Finjus pide a Junta esclarecer tema de la precampaña

Servio Tulio Castaños. Fuente externa

La Fundación Institucionalidad y Justicia (Finjus) consideró ayer que la Junta Central Electoral (JCE) debe abocarse a esclarecer el alcance preciso de la Ley de Partidos y del Acta No. 2-2018 en cuanto a las eventuales violaciones a los presupuestos referentes a la propaganda y actividades proselitistas permitidas durante la precampaña, y a reglamentar cuanto antes las cuestiones que tienen que ver con la misma.

Dijo que es importante que los órganos competentes definan cuestiones de esa temática que pudieran “rozar la esfera de los derechos de participación democrática”, y para evitar que se genere la percepción de que entre ambos instrumentos jurídicos hay contradicción.

La entidad de la sociedad civil señaló que la recién promulgada Ley de Partidos, Agrupaciones y Movimientos Políticos establece en su artículo 43 cuál es la propaganda permitida durante la precampaña, y en el 44, lo que el legislador considera como prohibiciones.

Asimismo, recordó que es la propia Ley de Partidos que en el Párrafo II del artículo 44 dispone que “La Junta Central Electoral elaborará mediante reglamento todo lo concerniente a la propaganda política y a la publicidad de los partidos, agrupaciones y movimientos políticos durante la precampaña”.
La confusión.

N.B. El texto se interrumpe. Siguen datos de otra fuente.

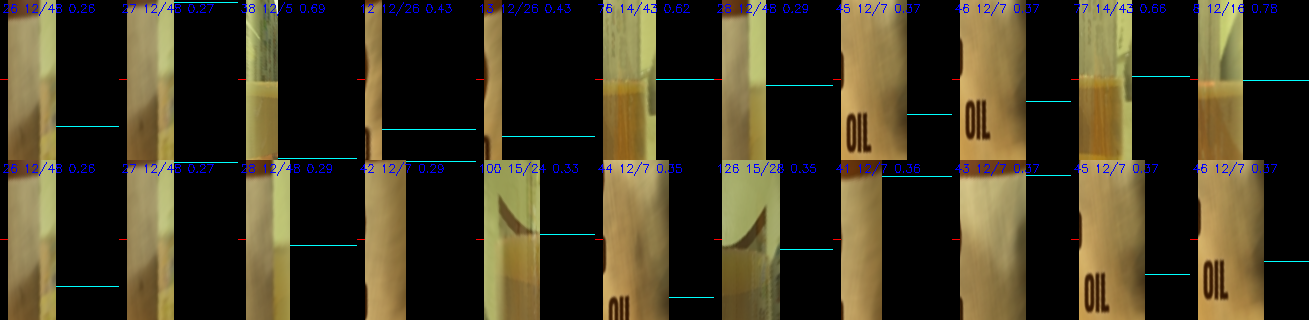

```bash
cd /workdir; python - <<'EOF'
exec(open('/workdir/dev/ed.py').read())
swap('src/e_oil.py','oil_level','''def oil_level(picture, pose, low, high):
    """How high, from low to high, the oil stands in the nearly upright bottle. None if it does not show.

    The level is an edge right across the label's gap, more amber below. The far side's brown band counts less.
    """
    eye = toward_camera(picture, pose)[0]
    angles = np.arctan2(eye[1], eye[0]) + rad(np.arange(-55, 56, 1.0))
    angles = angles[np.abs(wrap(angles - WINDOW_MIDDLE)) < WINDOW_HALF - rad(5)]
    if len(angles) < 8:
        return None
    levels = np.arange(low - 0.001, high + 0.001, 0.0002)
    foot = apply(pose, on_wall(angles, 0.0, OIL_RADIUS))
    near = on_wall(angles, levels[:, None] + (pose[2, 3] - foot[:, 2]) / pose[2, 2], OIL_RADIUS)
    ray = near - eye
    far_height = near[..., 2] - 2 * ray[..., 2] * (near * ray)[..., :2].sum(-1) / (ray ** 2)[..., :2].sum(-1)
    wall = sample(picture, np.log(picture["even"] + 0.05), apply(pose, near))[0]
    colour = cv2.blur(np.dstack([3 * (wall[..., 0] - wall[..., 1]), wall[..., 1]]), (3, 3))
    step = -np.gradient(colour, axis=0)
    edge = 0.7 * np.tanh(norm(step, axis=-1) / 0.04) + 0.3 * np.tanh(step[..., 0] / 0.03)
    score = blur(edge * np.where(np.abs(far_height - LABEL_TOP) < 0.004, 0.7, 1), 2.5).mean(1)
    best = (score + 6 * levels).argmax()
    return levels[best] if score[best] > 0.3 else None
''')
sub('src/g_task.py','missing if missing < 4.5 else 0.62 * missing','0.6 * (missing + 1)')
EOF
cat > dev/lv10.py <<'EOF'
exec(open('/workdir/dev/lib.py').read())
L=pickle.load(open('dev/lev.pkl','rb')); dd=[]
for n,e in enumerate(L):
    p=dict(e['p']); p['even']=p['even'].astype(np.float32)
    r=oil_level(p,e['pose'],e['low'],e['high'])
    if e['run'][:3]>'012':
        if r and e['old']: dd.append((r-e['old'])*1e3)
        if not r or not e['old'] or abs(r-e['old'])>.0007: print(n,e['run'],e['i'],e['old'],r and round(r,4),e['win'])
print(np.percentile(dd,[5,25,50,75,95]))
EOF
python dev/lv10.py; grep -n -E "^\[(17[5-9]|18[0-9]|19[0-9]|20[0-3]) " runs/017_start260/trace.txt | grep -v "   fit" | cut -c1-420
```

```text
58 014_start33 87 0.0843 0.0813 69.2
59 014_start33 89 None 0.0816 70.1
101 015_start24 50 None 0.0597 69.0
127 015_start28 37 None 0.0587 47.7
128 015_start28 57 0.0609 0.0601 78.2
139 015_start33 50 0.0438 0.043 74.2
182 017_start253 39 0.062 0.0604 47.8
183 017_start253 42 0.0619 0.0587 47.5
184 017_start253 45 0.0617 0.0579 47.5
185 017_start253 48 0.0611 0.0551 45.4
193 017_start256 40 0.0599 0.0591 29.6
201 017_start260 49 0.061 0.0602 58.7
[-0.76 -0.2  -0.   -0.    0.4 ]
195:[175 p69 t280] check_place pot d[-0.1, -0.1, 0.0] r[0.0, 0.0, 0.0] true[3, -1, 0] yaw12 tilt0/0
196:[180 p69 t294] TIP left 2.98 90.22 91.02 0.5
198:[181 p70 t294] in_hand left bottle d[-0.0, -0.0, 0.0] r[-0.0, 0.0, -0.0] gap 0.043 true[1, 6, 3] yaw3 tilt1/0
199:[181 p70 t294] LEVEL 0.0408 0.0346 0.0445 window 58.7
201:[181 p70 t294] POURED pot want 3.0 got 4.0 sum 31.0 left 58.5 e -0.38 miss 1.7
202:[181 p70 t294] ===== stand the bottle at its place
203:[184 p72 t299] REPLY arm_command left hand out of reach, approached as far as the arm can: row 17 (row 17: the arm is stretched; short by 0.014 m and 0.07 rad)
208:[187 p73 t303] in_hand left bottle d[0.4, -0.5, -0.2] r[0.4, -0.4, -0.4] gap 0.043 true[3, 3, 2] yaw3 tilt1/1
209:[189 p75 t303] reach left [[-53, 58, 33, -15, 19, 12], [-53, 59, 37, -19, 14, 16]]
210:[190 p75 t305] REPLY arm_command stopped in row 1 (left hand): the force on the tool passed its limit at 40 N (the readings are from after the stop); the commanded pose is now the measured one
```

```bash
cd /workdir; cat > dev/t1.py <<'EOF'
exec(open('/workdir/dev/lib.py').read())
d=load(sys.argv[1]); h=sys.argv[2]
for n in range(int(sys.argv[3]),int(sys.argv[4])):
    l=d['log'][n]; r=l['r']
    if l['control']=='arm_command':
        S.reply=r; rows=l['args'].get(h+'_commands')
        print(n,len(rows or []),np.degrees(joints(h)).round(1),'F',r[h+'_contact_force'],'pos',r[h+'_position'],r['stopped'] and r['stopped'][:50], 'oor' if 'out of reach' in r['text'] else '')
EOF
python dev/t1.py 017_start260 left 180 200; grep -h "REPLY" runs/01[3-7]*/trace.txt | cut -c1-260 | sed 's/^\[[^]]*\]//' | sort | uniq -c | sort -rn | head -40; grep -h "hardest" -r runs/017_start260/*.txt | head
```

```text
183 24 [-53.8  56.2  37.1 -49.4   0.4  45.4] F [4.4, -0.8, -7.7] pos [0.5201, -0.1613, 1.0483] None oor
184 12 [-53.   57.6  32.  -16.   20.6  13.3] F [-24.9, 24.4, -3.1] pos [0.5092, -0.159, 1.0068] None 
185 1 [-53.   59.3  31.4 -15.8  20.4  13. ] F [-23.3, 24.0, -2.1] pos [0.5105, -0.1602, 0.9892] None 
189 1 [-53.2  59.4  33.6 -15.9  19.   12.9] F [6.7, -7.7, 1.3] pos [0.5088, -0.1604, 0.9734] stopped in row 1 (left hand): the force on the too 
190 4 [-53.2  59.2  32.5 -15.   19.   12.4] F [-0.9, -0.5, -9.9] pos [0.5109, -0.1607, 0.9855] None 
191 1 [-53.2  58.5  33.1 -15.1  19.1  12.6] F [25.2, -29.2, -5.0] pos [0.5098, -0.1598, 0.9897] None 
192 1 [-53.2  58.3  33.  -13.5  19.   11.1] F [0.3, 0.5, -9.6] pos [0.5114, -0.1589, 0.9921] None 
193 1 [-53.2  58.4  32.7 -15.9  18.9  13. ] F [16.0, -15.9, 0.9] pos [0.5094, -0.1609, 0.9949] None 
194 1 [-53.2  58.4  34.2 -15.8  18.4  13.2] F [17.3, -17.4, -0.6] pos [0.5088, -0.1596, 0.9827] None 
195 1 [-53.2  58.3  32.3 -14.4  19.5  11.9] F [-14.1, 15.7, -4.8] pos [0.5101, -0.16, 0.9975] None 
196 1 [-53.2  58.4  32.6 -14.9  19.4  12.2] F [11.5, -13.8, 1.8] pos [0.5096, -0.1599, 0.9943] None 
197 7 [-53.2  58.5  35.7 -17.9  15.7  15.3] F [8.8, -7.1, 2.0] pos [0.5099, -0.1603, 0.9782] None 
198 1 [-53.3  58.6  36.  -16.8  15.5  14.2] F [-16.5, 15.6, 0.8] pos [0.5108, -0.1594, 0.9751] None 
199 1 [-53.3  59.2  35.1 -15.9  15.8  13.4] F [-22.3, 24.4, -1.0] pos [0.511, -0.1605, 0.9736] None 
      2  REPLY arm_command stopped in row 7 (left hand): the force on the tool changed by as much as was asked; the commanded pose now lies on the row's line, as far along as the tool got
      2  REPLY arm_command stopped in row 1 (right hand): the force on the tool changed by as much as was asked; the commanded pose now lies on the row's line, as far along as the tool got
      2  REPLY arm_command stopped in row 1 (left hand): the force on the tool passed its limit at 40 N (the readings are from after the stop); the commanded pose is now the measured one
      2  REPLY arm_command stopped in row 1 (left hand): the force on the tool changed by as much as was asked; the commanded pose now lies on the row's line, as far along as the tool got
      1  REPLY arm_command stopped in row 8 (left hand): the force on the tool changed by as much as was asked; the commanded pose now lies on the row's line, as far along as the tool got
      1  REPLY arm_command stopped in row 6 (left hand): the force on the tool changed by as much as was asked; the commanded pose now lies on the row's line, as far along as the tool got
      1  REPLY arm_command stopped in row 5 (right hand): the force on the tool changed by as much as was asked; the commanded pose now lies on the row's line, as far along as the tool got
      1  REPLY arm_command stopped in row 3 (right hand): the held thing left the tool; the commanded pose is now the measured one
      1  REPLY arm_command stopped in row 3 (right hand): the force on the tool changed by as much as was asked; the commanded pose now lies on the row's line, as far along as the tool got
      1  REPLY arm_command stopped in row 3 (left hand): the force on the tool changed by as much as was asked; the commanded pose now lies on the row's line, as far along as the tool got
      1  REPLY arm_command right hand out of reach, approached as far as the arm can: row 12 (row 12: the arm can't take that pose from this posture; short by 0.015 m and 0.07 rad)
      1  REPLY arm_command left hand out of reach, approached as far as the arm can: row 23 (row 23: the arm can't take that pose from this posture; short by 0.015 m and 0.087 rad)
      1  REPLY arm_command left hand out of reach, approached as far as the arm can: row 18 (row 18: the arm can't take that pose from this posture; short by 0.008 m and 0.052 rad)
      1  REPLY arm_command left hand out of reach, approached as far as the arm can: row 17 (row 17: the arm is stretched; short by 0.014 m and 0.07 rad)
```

Para la Finjus, la confusión que se ha generado en la opinión pública en cuanto al alcance de las disposiciones preestablecidas en los dos instrumentos jurídicos de marras está en que en la Ley de Partidos existe la permisibilidad en cuanto a “las reuniones en recintos cerrados, visitas casa por casa, encuentros y otros tipos de actividades similares, siempre que involucren a militantes y simpatizantes del partido, agrupación o movimiento político que sustentan las candidaturas”.

Mientras que en el Acta número 2-2018 de la JCE, este organismo dispone “la suspensión de todas las actividades proselitistas que se encontraren realizando dirigentes de los partidos políticos con pretensiones de ser candidatos a posiciones electivas en las elecciones generales del año 2020”.

Es a partir de lo anterior que Finjus considera que la JCE debería esclarecer el alcance preciso de ambas disposiciones.
“Es menester determinar qué podría considerarse una actividad proselitista versus las implicaciones de reuniones en recintos cerrados y los encuentros con militantes; determinando así las directrices del rango de actuación de los miembros de los partidos y agrupaciones políticas”, dijo el vocero de Finjus, Servio Tulio Castaños Guzmán.
Agregó que cada uno de los matices propios de esta temática configura aspectos esenciales del Estado Social y Democrático de Derecho, por lo que, “los órganos encargados de fortalecer el sistema de partidos y la institucionalidad deben abocarse a generar pautas precisas que generen mayores garantías y fortalezas para la calidad democrática de nuestro país”, puntualizó la entidad en un documento dado a conocer ayer.
La información de la Finjus fue dada a través de un documento.